Jede sprachliche Ebene kann isoliert oder in Kombination mit jeder anderen sprachlichen Ebene betroffen sein (übergreifende Störungen: Kombinationen Phonologie- Phonetik, Lexikon- Semantik, Syntax- Morphologie)

 

Ätiologie

organisch bedingte Aussprachestörungen
 - Erkrankungen und Missbildungen der Artikulationsorgane wie Zahn-und Kieferanomalien, Lähmungen, Verletzungen, Veränderungen in Folge einer Operation,
 - Hörstörungen: auch vorübergehende, wiederholte Schallleitungsstörungen z.B. in Folge rezidivierender Mittelohrentzündungen (otitis media), Schallempfindungsstörungen  
 - Motorische Störungen
 Entwicklungsdyspraxie, Frühkindliche Zerebralparesen mit motorischen Störungen
 - Neurologische Störungen
 - Wahrnehmungsstörungen,
 - zerebrale Störungen: prä-, peri- oder postnatale Hirnschädigung, minimale zerebrale Dysfunktion

soziokulturell bedingte Aussprachestörungen
- geringe Sprechanlässe bzw. Kommunikationsarmut
- ungünstige Sprachvorbilder
- schwierige Lebensumstände
Achtung! Aussprachebesonderheiten von mehrsprachigen Kindern können Folge von noch nicht-ausreichenden Deutschkenntnissen und von Interferenzen mit der Muttersprache sein. Diese Kinder können aber zusätzlich, wie jedes monolinguale Kind auch, Aussprachestörungen haben.

erblich bedingte Aussprachestörungen
- familiäre, genetische Disposition

psychisch bedingte Aussprachestörungen
- neurotische Fehlentwicklung
- Problematische Familieninteraktion (Geschwisterrivalitäten, Trennung von der Familie,..)
- Erziehungsunsicherheiten
(vgl. E. Wildegger-Lack)


Ätiologie in Anlehung an das Klassifikationsmodell von Fox&Dodd

Fox und Dodd unterscheiden vier Gruppen und gehen demnach von gruppenspezifischen Ursachen aus:

Phonetische Störung
URSACHE: ein peripheres, sensuomotorisches Problem liegt zugrunde, z. B. ein falsch erworbenes Artikulationsmuster

Phonologische Verzögerung
URSACHE: z.B. durch audiogene oder psychische Faktoren, in Form einer „Entwicklungsbremse“

Konsequente phonologische Störungen
URSACHE: kognitiv-linguistisches Defizit.

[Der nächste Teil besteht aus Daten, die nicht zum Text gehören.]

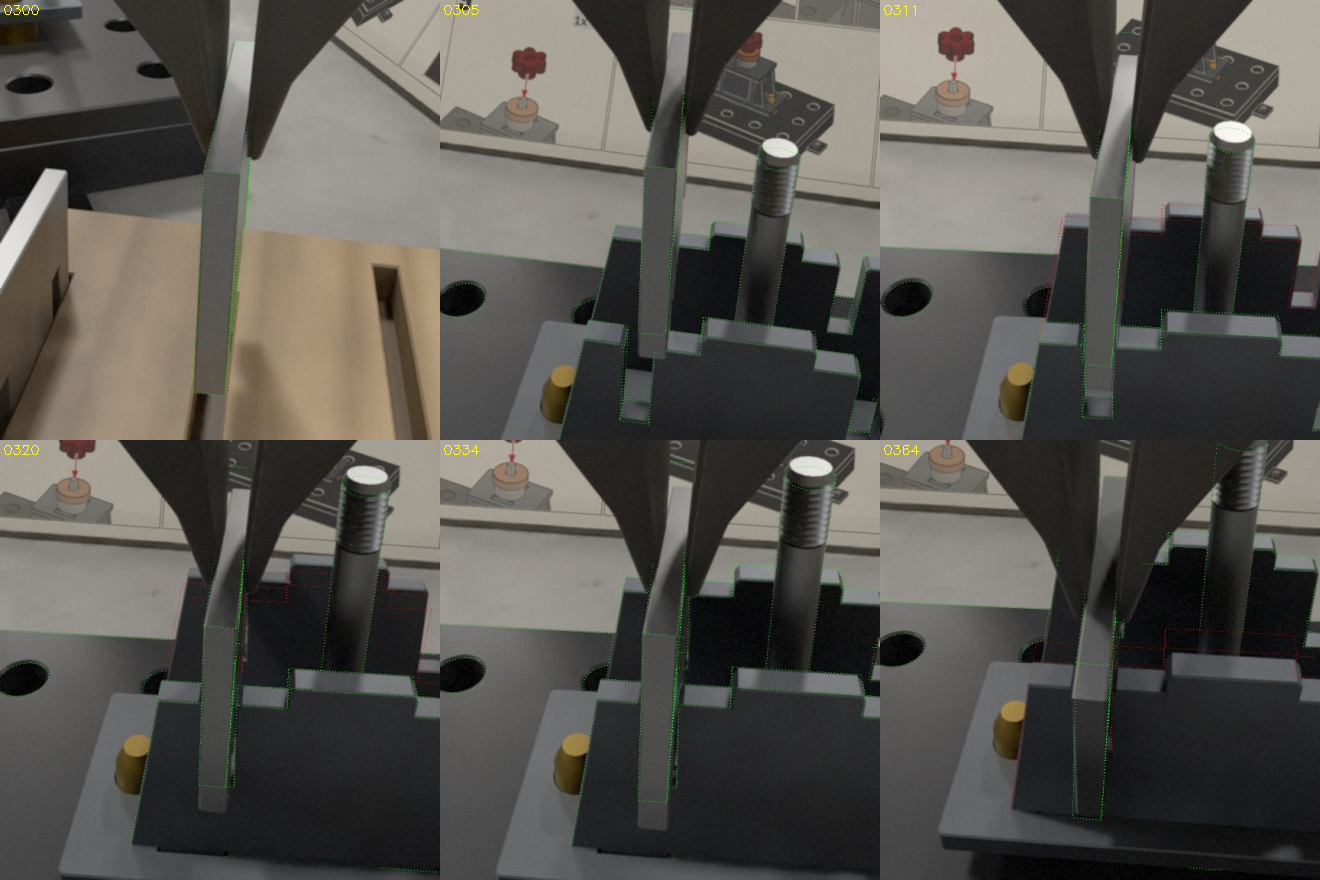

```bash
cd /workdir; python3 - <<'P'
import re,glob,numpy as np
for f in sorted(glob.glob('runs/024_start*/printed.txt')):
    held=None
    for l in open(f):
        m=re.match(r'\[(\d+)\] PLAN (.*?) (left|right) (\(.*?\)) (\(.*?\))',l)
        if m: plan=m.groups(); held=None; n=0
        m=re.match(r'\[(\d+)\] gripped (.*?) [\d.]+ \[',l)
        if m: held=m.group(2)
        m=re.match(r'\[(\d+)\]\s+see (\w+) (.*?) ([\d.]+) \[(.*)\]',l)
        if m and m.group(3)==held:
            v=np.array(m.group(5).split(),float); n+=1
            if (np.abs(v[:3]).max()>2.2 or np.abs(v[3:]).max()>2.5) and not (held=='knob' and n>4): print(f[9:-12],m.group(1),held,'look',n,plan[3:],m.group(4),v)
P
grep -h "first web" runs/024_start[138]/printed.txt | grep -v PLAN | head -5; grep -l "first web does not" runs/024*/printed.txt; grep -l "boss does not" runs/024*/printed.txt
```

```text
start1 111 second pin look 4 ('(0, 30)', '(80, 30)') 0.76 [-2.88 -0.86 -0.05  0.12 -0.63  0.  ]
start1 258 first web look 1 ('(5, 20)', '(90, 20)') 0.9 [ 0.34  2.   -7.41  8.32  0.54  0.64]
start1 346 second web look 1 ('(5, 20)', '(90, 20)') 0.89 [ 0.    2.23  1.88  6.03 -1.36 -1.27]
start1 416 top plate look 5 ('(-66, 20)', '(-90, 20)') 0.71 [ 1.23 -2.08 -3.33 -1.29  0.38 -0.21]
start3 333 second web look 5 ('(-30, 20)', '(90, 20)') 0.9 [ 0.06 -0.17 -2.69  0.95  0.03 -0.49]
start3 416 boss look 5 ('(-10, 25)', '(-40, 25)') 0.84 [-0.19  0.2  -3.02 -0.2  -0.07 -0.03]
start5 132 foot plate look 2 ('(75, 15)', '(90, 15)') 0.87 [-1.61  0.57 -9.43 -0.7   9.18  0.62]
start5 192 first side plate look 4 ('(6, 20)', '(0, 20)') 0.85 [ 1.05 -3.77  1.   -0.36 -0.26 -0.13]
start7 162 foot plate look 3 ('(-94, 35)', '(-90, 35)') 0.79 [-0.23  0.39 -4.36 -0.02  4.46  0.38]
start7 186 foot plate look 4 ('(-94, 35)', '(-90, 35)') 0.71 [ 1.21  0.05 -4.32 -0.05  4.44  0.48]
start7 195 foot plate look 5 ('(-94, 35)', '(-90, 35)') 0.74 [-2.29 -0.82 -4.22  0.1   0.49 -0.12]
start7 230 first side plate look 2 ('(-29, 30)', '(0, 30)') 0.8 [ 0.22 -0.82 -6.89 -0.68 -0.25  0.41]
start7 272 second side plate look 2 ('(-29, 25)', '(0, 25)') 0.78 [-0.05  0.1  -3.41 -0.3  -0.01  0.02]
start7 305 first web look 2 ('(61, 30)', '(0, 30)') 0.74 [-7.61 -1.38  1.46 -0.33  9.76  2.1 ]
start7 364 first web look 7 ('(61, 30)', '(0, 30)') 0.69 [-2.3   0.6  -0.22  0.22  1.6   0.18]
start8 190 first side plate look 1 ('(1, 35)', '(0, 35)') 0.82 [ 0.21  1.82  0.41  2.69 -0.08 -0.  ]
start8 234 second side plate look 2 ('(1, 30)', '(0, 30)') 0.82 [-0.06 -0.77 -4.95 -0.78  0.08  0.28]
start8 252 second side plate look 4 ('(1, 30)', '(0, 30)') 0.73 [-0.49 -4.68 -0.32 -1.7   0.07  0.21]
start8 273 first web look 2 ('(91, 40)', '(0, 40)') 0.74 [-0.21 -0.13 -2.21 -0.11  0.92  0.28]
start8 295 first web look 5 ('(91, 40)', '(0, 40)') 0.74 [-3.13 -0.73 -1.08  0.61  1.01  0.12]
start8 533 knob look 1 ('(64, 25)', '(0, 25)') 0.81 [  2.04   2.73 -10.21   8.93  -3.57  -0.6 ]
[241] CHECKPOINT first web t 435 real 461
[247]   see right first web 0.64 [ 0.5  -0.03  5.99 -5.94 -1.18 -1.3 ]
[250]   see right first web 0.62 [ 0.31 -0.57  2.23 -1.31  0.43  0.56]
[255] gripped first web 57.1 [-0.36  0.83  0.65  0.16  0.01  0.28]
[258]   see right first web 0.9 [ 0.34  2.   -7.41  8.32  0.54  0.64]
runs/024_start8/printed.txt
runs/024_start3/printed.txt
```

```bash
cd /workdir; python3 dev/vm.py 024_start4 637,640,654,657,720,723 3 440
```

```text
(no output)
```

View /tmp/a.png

Störung im Bereich der Inputverarbeitung

Inkonsequente phonologische Störungen
URSACHE: Defizite im phonologischen Arbeitsgedächtnis und bei der Planung motorischer Programme

 

Literatur

Böhme, G. (2003). Sprach-, Sprech-, Stimm- und Schluckstörungen. Stuttgart: Fischer.

Braun, O. (2004). Sprachstörungen bei Kindern und Jugendlichen. Vol.5, pp. 42-52. Kohlhammer W.

Fox, A. V. (2003). Kindliche Aussprachestörungen. Phonologischer Erwerb, Differentialdiagnostik, Therapie. Idstein: Schulz-Kirchner Verlag.

Grohnfeldt, M. (2001). Lehrbuch der Sprachheilpädagogik und Logopädie, Bd. 2 Erscheinungsformen und Störungsbilder. Stuttgart: Kohlhammer.

Siegmüller, J. & Bartels, H. (2006). Leitfaden Sprache - Sprechen - Stimme - Schlucken. München [u.a.]: Elsevier, Urban und  Fischer.

Jahn,Tanja (2007):Phonologische Störungen bei Kindern: Diagnostik und Therapie. Stuttgart

Siegmüller,J., Bartels, H. (2006). Leitfaden Sprache-Sprechen-Stimme-Schlucken. München et al.